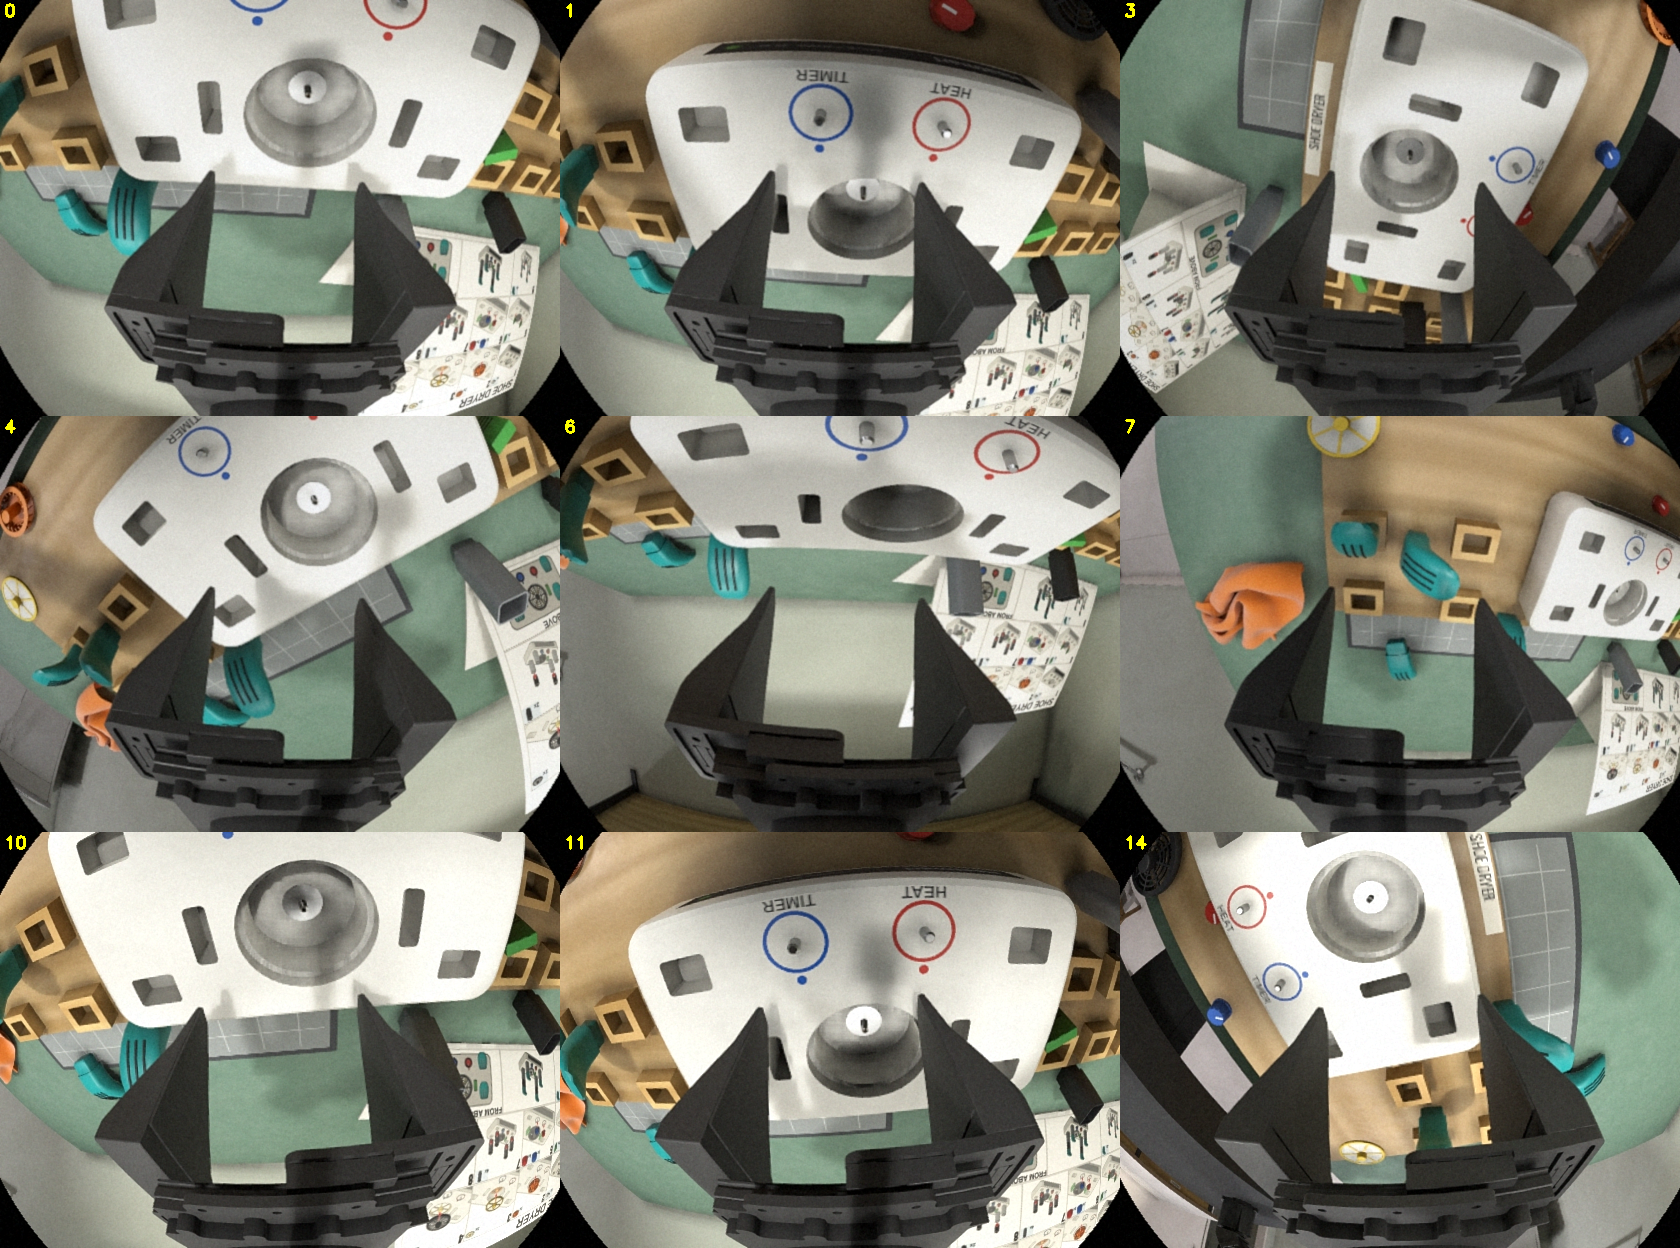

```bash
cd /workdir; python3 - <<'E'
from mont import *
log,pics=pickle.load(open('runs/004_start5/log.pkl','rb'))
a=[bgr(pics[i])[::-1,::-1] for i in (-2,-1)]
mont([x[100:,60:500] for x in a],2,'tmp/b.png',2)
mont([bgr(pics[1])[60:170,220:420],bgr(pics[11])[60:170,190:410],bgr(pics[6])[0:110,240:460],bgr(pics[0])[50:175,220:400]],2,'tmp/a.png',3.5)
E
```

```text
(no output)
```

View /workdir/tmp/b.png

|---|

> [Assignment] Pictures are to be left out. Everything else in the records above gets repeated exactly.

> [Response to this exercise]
```bash
cd /workdir; python3 - <<'E'
from mont import *
log,pics=pickle.load(open('runs/004_start5/log.pkl','rb'))
a=[bgr(pics[i])[::-1,::-1] for i in (-2,-1)]
mont([x[100:,60:500] for x in a],2,'tmp/b.png',2)
mont([bgr(pics[1])[60:170,220:420],bgr(pics[11])[60:170,190:410],bgr(pics[6])[0:110,240:460],bgr(pics[0])[50:175,220:400]],2,'tmp/a.png',3.5)
E
```

```text
(no output)
```

View /workdir/tmp/b.png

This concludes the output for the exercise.